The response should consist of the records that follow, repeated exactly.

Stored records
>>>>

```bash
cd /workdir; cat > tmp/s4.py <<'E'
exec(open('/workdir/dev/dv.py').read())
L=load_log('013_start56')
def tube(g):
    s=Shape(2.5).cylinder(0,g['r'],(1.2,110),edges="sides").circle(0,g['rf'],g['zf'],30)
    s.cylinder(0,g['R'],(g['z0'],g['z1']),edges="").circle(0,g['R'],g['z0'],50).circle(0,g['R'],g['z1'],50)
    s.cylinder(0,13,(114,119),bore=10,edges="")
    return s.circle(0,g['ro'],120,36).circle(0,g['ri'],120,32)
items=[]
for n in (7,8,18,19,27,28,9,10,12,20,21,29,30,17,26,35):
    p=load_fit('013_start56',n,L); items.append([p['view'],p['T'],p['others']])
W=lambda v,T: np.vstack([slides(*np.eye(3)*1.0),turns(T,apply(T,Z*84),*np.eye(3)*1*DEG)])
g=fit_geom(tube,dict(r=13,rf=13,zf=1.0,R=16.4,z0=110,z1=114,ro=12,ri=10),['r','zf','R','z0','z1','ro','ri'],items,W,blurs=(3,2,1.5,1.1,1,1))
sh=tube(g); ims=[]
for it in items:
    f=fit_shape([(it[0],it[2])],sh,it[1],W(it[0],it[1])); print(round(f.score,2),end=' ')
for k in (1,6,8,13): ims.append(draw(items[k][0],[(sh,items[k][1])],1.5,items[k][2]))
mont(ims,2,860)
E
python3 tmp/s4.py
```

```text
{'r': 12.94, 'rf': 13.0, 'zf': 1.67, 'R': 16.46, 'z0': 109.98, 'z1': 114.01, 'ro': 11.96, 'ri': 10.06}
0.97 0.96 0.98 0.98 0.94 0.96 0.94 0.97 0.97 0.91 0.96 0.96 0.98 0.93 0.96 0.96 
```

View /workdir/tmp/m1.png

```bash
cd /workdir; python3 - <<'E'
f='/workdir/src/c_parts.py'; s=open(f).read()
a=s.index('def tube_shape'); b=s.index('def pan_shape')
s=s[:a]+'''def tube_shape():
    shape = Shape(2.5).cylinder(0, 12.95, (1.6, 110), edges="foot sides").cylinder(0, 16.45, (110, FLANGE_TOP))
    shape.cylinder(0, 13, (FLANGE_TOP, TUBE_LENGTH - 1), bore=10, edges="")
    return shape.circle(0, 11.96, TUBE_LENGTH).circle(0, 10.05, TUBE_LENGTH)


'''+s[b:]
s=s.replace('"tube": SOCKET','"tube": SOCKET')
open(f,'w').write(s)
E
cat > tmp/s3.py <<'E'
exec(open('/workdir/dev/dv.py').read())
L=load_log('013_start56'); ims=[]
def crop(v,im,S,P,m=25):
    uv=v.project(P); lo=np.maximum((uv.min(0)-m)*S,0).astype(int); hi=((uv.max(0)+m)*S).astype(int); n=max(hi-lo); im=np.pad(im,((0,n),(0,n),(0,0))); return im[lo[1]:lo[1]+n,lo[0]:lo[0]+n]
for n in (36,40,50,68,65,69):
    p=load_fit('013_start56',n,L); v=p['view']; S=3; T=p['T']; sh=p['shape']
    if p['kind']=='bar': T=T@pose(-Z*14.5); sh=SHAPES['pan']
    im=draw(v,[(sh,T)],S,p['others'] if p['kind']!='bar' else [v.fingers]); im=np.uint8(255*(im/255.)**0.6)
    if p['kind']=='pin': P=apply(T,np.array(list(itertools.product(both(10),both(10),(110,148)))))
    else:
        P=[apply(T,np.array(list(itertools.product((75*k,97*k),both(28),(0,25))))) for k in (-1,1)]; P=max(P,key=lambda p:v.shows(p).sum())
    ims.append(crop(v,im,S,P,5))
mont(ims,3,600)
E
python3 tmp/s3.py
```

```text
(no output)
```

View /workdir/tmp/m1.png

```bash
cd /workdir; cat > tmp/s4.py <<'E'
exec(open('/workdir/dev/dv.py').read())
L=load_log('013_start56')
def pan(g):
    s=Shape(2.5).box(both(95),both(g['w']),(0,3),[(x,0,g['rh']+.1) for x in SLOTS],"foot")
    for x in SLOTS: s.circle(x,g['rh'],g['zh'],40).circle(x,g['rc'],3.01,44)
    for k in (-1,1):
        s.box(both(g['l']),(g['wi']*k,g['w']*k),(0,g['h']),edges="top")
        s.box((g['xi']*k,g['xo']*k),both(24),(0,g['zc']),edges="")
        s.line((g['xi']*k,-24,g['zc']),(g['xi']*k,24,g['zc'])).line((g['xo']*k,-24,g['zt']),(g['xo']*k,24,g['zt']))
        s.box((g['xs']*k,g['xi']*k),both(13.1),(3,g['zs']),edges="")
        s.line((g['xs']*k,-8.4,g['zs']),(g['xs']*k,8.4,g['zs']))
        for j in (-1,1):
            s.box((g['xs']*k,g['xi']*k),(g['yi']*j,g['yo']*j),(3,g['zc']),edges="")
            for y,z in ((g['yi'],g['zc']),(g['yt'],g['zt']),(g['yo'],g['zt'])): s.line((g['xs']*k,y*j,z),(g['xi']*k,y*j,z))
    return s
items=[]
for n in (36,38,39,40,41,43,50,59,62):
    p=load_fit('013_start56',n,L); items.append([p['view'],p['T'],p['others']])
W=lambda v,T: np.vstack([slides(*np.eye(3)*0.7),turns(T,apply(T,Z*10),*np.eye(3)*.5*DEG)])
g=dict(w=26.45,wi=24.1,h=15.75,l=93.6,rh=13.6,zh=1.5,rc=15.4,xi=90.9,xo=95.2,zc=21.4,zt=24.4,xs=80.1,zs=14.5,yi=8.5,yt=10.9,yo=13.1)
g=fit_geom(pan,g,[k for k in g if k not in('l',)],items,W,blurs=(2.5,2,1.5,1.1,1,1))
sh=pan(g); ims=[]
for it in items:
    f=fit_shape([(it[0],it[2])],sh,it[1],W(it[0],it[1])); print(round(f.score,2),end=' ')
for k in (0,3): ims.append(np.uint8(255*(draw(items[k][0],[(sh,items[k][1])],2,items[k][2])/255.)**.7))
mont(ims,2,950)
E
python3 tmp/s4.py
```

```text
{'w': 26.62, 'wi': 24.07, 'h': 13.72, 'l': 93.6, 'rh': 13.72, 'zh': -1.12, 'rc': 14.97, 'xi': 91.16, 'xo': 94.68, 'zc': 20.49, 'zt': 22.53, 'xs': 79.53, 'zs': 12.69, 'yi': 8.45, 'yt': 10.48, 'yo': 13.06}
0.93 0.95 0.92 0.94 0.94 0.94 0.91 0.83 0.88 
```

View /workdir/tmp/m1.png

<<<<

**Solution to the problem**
```bash
cd /workdir; cat > tmp/s4.py <<'E'
exec(open('/workdir/dev/dv.py').read())
L=load_log('013_start56')
def tube(g):
    s=Shape(2.5).cylinder(0,g['r'],(1.2,110),edges="sides").circle(0,g['rf'],g['zf'],30)
    s.cylinder(0,g['R'],(g['z0'],g['z1']),edges="").circle(0,g['R'],g['z0'],50).circle(0,g['R'],g['z1'],50)
    s.cylinder(0,13,(114,119),bore=10,edges="")
    return s.circle(0,g['ro'],120,36).circle(0,g['ri'],120,32)
items=[]
for n in (7,8,18,19,27,28,9,10,12,20,21,29,30,17,26,35):
    p=load_fit('013_start56',n,L); items.append([p['view'],p['T'],p['others']])
W=lambda v,T: np.vstack([slides(*np.eye(3)*1.0),turns(T,apply(T,Z*84),*np.eye(3)*1*DEG)])
g=fit_geom(tube,dict(r=13,rf=13,zf=1.0,R=16.4,z0=110,z1=114,ro=12,ri=10),['r','zf','R','z0','z1','ro','ri'],items,W,blurs=(3,2,1.5,1.1,1,1))
sh=tube(g); ims=[]
for it in items:
    f=fit_shape([(it[0],it[2])],sh,it[1],W(it[0],it[1])); print(round(f.score,2),end=' ')
for k in (1,6,8,13): ims.append(draw(items[k][0],[(sh,items[k][1])],1.5,items[k][2]))
mont(ims,2,860)
E
python3 tmp/s4.py
```

```text
{'r': 12.94, 'rf': 13.0, 'zf': 1.67, 'R': 16.46, 'z0': 109.98, 'z1': 114.01, 'ro': 11.96, 'ri': 10.06}
0.97 0.96 0.98 0.98 0.94 0.96 0.94 0.97 0.97 0.91 0.96 0.96 0.98 0.93 0.96 0.96 
```

View /workdir/tmp/m1.png

```bash
cd /workdir; python3 - <<'E'
f='/workdir/src/c_parts.py'; s=open(f).read()
a=s.index('def tube_shape'); b=s.index('def pan_shape')
s=s[:a]+'''def tube_shape():
    shape = Shape(2.5).cylinder(0, 12.95, (1.6, 110), edges="foot sides").cylinder(0, 16.45, (110, FLANGE_TOP))
    shape.cylinder(0, 13, (FLANGE_TOP, TUBE_LENGTH - 1), bore=10, edges="")
    return shape.circle(0, 11.96, TUBE_LENGTH).circle(0, 10.05, TUBE_LENGTH)


'''+s[b:]
s=s.replace('"tube": SOCKET','"tube": SOCKET')
open(f,'w').write(s)
E
cat > tmp/s3.py <<'E'
exec(open('/workdir/dev/dv.py').read())
L=load_log('013_start56'); ims=[]
def crop(v,im,S,P,m=25):
    uv=v.project(P); lo=np.maximum((uv.min(0)-m)*S,0).astype(int); hi=((uv.max(0)+m)*S).astype(int); n=max(hi-lo); im=np.pad(im,((0,n),(0,n),(0,0))); return im[lo[1]:lo[1]+n,lo[0]:lo[0]+n]
for n in (36,40,50,68,65,69):
    p=load_fit('013_start56',n,L); v=p['view']; S=3; T=p['T']; sh=p['shape']
    if p['kind']=='bar': T=T@pose(-Z*14.5); sh=SHAPES['pan']
    im=draw(v,[(sh,T)],S,p['others'] if p['kind']!='bar' else [v.fingers]); im=np.uint8(255*(im/255.)**0.6)
    if p['kind']=='pin': P=apply(T,np.array(list(itertools.product(both(10),both(10),(110,148)))))
    else:
        P=[apply(T,np.array(list(itertools.product((75*k,97*k),both(28),(0,25))))) for k in (-1,1)]; P=max(P,key=lambda p:v.shows(p).sum())
    ims.append(crop(v,im,S,P,5))
mont(ims,3,600)
E
python3 tmp/s3.py
```

```text
(no output)
```

View /workdir/tmp/m1.png

```bash
cd /workdir; cat > tmp/s4.py <<'E'
exec(open('/workdir/dev/dv.py').read())
L=load_log('013_start56')
def pan(g):
    s=Shape(2.5).box(both(95),both(g['w']),(0,3),[(x,0,g['rh']+.1) for x in SLOTS],"foot")
    for x in SLOTS: s.circle(x,g['rh'],g['zh'],40).circle(x,g['rc'],3.01,44)
    for k in (-1,1):
        s.box(both(g['l']),(g['wi']*k,g['w']*k),(0,g['h']),edges="top")
        s.box((g['xi']*k,g['xo']*k),both(24),(0,g['zc']),edges="")
        s.line((g['xi']*k,-24,g['zc']),(g['xi']*k,24,g['zc'])).line((g['xo']*k,-24,g['zt']),(g['xo']*k,24,g['zt']))
        s.box((g['xs']*k,g['xi']*k),both(13.1),(3,g['zs']),edges="")
        s.line((g['xs']*k,-8.4,g['zs']),(g['xs']*k,8.4,g['zs']))
        for j in (-1,1):
            s.box((g['xs']*k,g['xi']*k),(g['yi']*j,g['yo']*j),(3,g['zc']),edges="")
            for y,z in ((g['yi'],g['zc']),(g['yt'],g['zt']),(g['yo'],g['zt'])): s.line((g['xs']*k,y*j,z),(g['xi']*k,y*j,z))
    return s
items=[]
for n in (36,38,39,40,41,43,50,59,62):
    p=load_fit('013_start56',n,L); items.append([p['view'],p['T'],p['others']])
W=lambda v,T: np.vstack([slides(*np.eye(3)*0.7),turns(T,apply(T,Z*10),*np.eye(3)*.5*DEG)])
g=dict(w=26.45,wi=24.1,h=15.75,l=93.6,rh=13.6,zh=1.5,rc=15.4,xi=90.9,xo=95.2,zc=21.4,zt=24.4,xs=80.1,zs=14.5,yi=8.5,yt=10.9,yo=13.1)
g=fit_geom(pan,g,[k for k in g if k not in('l',)],items,W,blurs=(2.5,2,1.5,1.1,1,1))
sh=pan(g); ims=[]
for it in items:
    f=fit_shape([(it[0],it[2])],sh,it[1],W(it[0],it[1])); print(round(f.score,2),end=' ')
for k in (0,3): ims.append(np.uint8(255*(draw(items[k][0],[(sh,items[k][1])],2,items[k][2])/255.)**.7))
mont(ims,2,950)
E
python3 tmp/s4.py
```

```text
{'w': 26.62, 'wi': 24.07, 'h': 13.72, 'l': 93.6, 'rh': 13.72, 'zh': -1.12, 'rc': 14.97, 'xi': 91.16, 'xo': 94.68, 'zc': 20.49, 'zt': 22.53, 'xs': 79.53, 'zs': 12.69, 'yi': 8.45, 'yt': 10.48, 'yo': 13.06}
0.93 0.95 0.92 0.94 0.94 0.94 0.91 0.83 0.88 
```

View /workdir/tmp/m1.png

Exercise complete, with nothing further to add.